SLC7A5 was assessed at the genomic level, using Molecular Taxonomy of Breast Cancer International Consortium (METABRIC) data (n = 1980), and proteomic level, using immunohistochemical analysis and tissue microarray (TMA) (n = 2664; 1110 training and 1554 validation sets) in well-characterised primary BC cohorts. SLC7A5 expression correlated with clinicopathological and biological parameters, molecular subtypes and patient outcome.
SLC7A5 mRNA and protein expression were strongly correlated with larger tumour size and higher grade. High expression was observed in triple negative (TN), human epidermal growth factor receptor 2 (HER2)+, and luminal B subtypes. SLC7A5 mRNA and protein expression was significantly associated with the expression of the key regulator of tumour cell metabolism, c-MYC, specifically in luminal B tumours only (p = 0.001). High expression of SLC7A5 mRNA and protein was associated with poor patient outcome (p < 0.001) but only in the highly proliferative oestrogen receptor (ER)+/ luminal B (p = 0.007) and HER2+ classes of BC (p = 0.03).

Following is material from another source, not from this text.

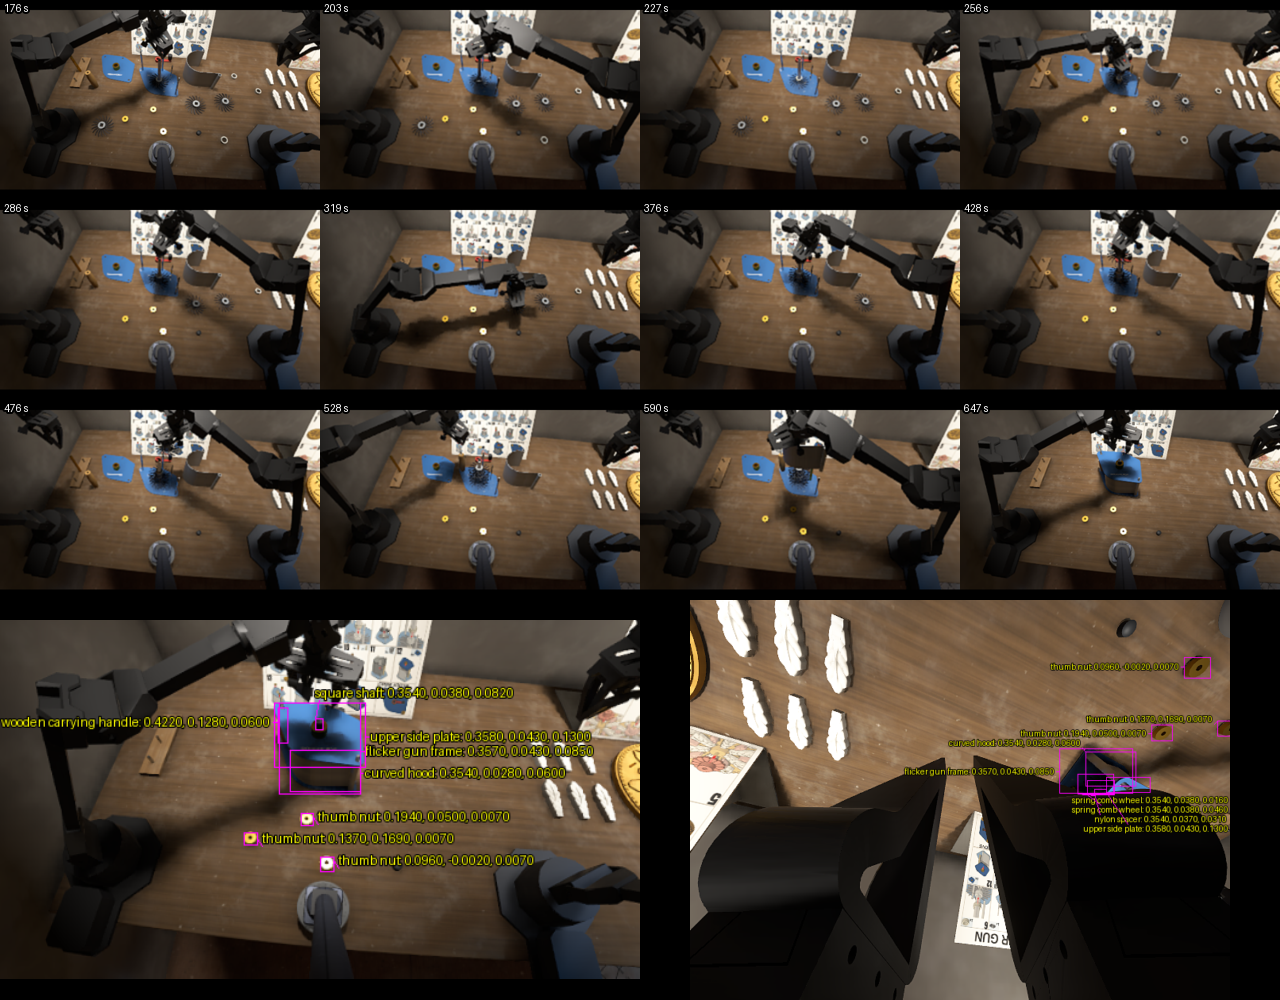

In multivariate analysis, SLC7A5 protein was an independent risk factor for shorter breast-cancer-specific survival only in ER+ high-proliferation tumours (p = 0.02).
SLC7A5 appears to play a role in the aggressive highly proliferative ER+ subtype driven by MYC and could act as a potential therapeutic target. Functional assessment is necessary to reveal the specific role played by this transporter in the ER+ highly proliferative subclass and HER2+ subclass of BC.